Nathan P. Spencer
English
Montana State University-Bozeman
The Cliff Walk is an account of what happened when corporate "downsizing" caught up with an august Colgate University professor. Up for his third-year review, he was told he was being dismissed because his department "was already top-heavy with tenured professors" (14). Thus Don Snyder found himself--at age 41, married, with three young children and a fourth on the way--facing a job search and what would turn out to be overwhelming uncertainty. The Cliff Walk narrates the changes his life underwent as he tried unsuccessfully, over a period of two years, to gain another teaching position, before finally turning to construction work.
Snyder begins his memoir with a prologue that initiates the descriptive, self-reflective writing he employs to captivate his readers. Through conversation with a woman whose Maine cottage he is repairing, we discover that he has been awakened to, and has experienced, the "disillusionment" of America's middle class (8). This personal awareness wasn't arrived at quickly, however, for Snyder is allowed a full seventeen months before he must vacate his university office. Given this grace period, and the fact that he was both a published and a popular professor, Snyder is consciously immodest in portraying himself as a man who has paved his own way, a teacher who believes strongly in his abilities. However, the rejection letters pour in and his life begins to fall apart; many readers will not be able to avoid thinking, "That could be me."
If Don Snyder had to repeat his narrative nightmare, one assumes that he would more quickly step into the role of non-teaching laborer, for the long period that he holds out for a job in higher education largely contributes to his financial downfall. Yet it is this faith in skills proven--teaching awards, books published--that causes him to hold out and that draws the reader to his side..."If he can't get a job, how could I?" How many of us have not had Snyder's doubts echo in our minds, doubts about whether or not rejection or termination letters are related to race or gender, rather than to a glut in the market?
The "cliff walk" refers to that often precarious striving to attain permanent/tenured employment, while sometimes, as in Snyder's case, finding that the flowery path has reached a deep, dark crevice, and one must enter the darkness to regain sight of the goal. As an adjunct faculty member, formerly a part-time/half-time instructor for the Wisconsin Technical College System, I too have performed a balancing act. Often working from semester-to-semester, I have in the past been driven by uncertainty to apply for a teaching position in the middle of nowhere (along with 200+ other applicants); agreed to teach over interactive television to make myself more marketable; and combined writing center duties with teaching to stay afloat. I have also, as recently as this past summer, been a blue-collar worker.

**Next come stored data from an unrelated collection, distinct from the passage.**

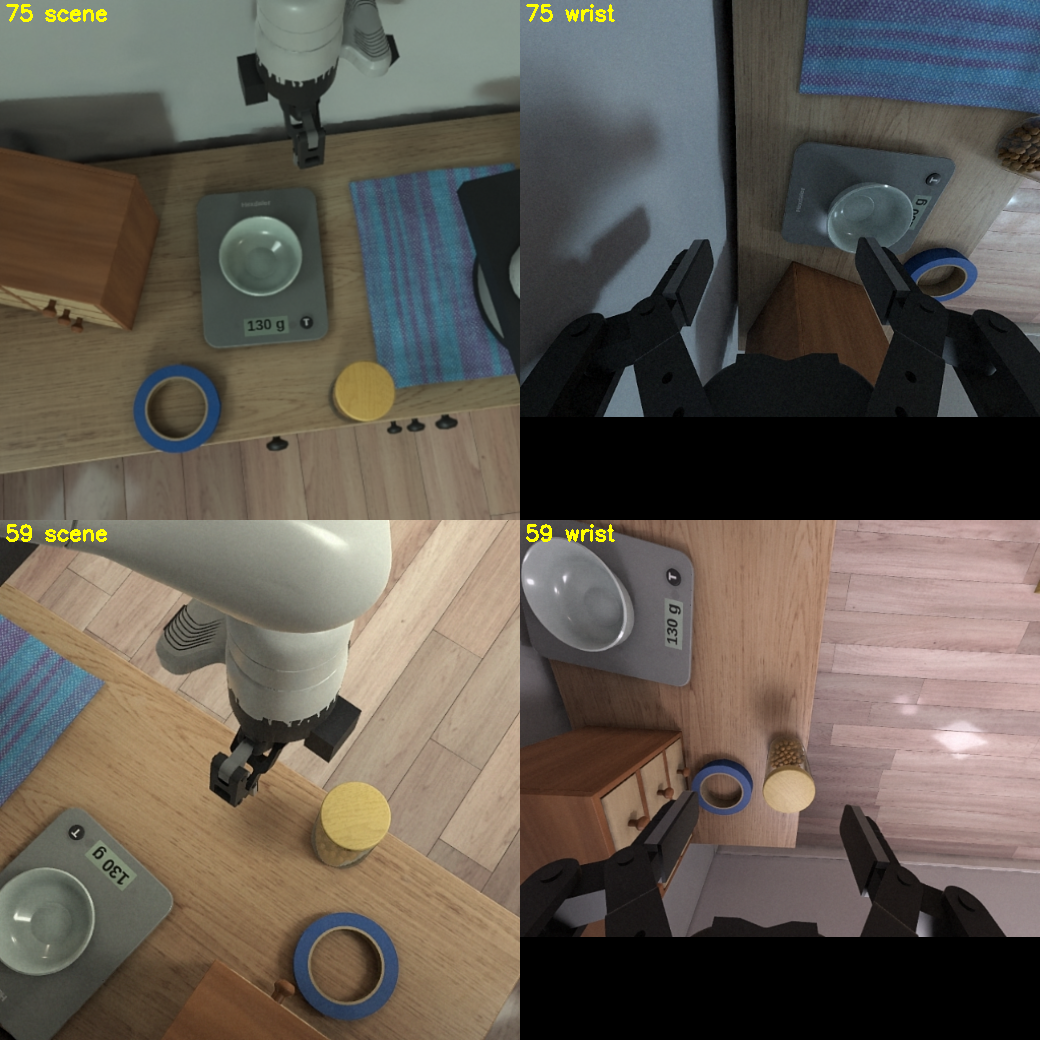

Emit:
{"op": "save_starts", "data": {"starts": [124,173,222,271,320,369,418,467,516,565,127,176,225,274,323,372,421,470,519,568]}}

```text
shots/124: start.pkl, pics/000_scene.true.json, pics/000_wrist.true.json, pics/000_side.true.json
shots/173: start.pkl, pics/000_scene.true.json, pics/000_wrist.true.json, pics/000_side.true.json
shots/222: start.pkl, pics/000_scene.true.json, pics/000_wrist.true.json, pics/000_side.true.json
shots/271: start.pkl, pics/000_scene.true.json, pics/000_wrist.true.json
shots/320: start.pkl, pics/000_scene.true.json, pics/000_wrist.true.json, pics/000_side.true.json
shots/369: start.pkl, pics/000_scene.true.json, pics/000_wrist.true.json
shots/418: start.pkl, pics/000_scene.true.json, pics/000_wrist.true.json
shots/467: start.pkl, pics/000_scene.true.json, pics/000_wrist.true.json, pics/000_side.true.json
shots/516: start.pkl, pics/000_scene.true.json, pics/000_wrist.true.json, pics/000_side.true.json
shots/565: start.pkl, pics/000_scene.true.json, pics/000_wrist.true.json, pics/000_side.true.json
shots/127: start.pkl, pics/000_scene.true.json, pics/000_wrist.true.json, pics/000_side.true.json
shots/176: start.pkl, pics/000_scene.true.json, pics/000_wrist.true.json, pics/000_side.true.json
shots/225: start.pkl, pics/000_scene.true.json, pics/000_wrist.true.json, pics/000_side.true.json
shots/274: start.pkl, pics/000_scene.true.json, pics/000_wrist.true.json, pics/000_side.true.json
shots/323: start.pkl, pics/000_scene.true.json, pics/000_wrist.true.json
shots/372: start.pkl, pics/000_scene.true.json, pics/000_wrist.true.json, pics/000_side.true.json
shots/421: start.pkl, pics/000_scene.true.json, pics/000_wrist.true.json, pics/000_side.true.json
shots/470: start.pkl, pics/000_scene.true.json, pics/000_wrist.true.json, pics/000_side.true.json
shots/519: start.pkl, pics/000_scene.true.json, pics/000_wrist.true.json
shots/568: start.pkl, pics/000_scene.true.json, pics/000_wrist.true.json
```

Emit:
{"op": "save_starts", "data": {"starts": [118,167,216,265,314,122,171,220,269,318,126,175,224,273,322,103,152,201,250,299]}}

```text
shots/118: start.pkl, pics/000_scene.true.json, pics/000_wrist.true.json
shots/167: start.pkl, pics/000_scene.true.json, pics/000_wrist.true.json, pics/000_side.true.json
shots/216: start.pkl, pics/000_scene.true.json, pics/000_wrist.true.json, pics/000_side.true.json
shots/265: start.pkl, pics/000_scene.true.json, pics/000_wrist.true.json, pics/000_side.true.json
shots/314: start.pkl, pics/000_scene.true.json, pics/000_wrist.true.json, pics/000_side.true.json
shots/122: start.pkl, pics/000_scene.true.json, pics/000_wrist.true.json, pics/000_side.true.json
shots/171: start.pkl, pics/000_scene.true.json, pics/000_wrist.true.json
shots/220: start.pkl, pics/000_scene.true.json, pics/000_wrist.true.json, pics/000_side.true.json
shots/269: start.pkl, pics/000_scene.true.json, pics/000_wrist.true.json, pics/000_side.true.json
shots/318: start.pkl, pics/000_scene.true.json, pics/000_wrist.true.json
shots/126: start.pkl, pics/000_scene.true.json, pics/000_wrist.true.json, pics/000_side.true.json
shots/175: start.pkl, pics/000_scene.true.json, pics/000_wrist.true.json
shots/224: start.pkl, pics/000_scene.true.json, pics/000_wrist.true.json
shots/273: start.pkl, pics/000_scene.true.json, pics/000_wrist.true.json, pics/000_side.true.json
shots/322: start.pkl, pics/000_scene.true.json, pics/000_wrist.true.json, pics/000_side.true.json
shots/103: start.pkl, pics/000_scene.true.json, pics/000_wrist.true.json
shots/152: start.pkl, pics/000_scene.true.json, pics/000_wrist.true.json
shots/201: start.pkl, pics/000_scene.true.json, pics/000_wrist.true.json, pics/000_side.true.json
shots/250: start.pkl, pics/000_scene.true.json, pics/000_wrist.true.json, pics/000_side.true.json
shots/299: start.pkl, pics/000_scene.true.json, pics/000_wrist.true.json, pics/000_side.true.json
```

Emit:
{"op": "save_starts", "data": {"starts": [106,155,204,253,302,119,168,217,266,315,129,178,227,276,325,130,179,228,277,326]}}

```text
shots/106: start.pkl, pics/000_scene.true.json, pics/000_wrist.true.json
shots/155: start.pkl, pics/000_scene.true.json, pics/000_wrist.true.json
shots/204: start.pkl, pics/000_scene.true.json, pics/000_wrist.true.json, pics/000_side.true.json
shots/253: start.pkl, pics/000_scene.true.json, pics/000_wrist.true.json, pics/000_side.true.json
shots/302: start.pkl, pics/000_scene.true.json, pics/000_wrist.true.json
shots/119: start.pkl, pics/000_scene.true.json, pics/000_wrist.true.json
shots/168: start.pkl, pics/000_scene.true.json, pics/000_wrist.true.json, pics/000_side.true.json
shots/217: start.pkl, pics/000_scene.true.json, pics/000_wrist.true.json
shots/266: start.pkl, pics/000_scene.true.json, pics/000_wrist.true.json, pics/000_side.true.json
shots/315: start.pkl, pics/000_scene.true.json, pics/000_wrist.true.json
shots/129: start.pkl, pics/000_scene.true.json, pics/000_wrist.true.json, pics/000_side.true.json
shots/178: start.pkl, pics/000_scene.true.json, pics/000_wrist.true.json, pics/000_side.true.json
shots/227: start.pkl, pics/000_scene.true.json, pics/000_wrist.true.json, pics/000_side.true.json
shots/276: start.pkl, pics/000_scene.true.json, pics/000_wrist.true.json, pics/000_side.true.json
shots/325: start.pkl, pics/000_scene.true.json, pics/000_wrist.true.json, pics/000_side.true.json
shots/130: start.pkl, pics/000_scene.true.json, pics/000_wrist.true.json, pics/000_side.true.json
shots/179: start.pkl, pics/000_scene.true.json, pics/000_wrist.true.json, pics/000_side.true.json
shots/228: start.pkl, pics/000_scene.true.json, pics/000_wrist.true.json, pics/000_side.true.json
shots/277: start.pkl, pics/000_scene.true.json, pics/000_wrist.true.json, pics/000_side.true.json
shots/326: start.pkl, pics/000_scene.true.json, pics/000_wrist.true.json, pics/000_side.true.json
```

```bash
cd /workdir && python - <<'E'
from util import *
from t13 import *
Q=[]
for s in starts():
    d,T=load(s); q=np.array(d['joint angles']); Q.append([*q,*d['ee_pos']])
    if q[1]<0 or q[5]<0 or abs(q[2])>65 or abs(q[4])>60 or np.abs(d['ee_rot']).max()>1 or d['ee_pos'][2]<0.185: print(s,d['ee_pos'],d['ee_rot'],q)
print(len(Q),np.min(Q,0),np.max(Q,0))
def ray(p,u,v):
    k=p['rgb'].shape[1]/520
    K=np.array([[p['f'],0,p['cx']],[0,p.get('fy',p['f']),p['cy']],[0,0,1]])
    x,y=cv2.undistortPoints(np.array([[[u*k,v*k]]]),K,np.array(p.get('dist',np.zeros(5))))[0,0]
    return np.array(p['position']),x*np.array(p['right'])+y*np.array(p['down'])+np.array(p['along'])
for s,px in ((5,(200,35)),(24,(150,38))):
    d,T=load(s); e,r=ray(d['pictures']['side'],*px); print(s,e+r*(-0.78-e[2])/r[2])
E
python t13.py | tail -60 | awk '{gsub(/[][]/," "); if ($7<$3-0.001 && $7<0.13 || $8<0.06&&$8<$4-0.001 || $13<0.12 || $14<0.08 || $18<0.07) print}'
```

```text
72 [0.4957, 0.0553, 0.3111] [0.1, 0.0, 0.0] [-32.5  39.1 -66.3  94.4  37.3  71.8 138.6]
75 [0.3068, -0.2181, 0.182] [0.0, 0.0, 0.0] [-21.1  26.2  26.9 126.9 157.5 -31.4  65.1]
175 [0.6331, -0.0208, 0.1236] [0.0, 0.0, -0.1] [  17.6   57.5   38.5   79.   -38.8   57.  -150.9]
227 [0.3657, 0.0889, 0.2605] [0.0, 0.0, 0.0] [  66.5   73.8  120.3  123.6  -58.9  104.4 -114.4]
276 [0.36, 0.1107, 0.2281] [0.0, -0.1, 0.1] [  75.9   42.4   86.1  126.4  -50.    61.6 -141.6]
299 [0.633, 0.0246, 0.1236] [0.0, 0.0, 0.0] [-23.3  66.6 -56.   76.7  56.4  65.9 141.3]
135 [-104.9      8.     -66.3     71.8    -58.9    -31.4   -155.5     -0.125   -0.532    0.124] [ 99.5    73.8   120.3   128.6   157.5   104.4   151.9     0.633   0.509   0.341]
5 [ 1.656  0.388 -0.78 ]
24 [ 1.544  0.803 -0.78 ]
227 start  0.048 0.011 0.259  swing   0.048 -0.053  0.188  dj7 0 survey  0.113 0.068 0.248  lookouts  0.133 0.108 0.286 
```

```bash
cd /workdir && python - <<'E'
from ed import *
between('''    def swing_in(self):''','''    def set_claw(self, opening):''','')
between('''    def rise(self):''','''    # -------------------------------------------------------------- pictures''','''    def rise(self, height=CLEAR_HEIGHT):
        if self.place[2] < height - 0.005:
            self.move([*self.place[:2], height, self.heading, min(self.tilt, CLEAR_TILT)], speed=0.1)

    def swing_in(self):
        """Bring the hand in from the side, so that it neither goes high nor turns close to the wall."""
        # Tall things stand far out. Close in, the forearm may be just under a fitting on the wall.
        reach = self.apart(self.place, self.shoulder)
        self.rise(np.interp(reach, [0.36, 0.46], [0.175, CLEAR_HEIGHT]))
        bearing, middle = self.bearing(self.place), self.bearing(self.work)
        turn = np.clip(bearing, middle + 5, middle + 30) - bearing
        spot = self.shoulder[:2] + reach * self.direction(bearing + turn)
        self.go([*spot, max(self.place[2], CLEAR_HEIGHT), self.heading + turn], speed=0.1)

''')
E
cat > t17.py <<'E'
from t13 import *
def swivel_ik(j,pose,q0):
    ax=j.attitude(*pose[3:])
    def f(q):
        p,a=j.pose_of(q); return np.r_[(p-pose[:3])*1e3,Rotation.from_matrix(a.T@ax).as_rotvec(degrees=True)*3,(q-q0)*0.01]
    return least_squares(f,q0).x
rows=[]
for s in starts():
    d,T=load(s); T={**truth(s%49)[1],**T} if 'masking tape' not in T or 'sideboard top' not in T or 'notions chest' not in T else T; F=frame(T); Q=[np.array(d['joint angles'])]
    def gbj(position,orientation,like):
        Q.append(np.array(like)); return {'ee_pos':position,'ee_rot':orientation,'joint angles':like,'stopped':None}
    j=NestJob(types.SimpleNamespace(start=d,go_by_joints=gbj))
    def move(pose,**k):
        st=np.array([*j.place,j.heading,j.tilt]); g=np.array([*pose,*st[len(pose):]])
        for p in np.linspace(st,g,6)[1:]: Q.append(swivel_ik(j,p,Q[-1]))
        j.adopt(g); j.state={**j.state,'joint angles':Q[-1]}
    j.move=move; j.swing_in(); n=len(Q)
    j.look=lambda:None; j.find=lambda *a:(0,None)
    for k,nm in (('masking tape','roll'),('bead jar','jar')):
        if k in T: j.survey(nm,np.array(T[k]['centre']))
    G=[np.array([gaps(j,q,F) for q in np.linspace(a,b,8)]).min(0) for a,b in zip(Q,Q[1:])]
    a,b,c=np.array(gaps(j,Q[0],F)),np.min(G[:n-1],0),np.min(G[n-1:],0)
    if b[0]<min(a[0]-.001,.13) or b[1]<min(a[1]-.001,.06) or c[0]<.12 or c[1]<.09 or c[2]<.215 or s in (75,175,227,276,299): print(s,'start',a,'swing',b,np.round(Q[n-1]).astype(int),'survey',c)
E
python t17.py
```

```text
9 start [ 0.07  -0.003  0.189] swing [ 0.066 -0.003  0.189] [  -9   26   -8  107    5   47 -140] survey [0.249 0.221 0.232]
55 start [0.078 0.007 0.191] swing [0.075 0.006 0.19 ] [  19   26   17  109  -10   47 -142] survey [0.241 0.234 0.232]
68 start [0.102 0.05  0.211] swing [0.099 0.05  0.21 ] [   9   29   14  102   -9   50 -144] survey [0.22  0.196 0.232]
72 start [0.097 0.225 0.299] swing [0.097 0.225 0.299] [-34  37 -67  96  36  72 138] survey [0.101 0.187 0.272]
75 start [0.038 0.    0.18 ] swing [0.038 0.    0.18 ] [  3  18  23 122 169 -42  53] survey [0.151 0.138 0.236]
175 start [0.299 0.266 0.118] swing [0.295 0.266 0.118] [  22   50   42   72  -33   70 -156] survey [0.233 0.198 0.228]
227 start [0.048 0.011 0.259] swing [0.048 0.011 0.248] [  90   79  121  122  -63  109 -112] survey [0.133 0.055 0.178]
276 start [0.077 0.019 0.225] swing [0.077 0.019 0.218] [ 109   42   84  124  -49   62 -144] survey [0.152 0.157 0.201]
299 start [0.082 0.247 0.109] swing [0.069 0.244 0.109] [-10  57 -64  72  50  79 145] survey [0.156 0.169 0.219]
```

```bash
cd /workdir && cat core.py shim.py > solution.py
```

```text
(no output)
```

Unlike Snyder I have never had to worry about supporting a pregnant wife and children who understand at an all-too-early age that to receive food stamps is somehow demeaning. Yet I too have felt the inexorable draw to academia, despite the pleasure I get from working outdoors. Like Snyder I feel I can make a difference, that I am good at leading students into improved critical thinking and writing skills--and like Snyder I am willing to wade through rejection letters to earn the chance to teach.
The Cliff Walk is a very personal account, for while Snyder does address such issues as downsizing, tenure, and career shifts, his focus is on the journey that changed his life and his way of thinking. He is, at times, brutally honest, and some readers may find themselves assuming a morally superior stance upon reading about his prank telephone calls, petty thefts, dependency on sleeping pills, and the contemplation of selling a yet-to-be-born infant for adoption. The crevice is dark indeed. At times Snyder also seems so preoccupied with sharing details of his youth, details that appear to be insignificant, that the flow of the narrative pace is disrupted. The occasional melancholy tone, however, fits the mental state that Snyder finds himself in, and, along with his sharing of personal failings, magnifies the seriousness of his job loss.
Though a recent article in the Chronicle of Higher Education carried claims that Snyder was not completely honest about the reason for his Colgate termination or about past educational employment, his text has received much favorable publicity and may be turned into a film, according to a feature article on Snyder in People magazine. The themes of The Cliff Walk--the value we place on white-collar versus blue-collar employment, the trauma of a job loss and its effects on the family--are those that, Snyder suggests, we would all do well to examine further.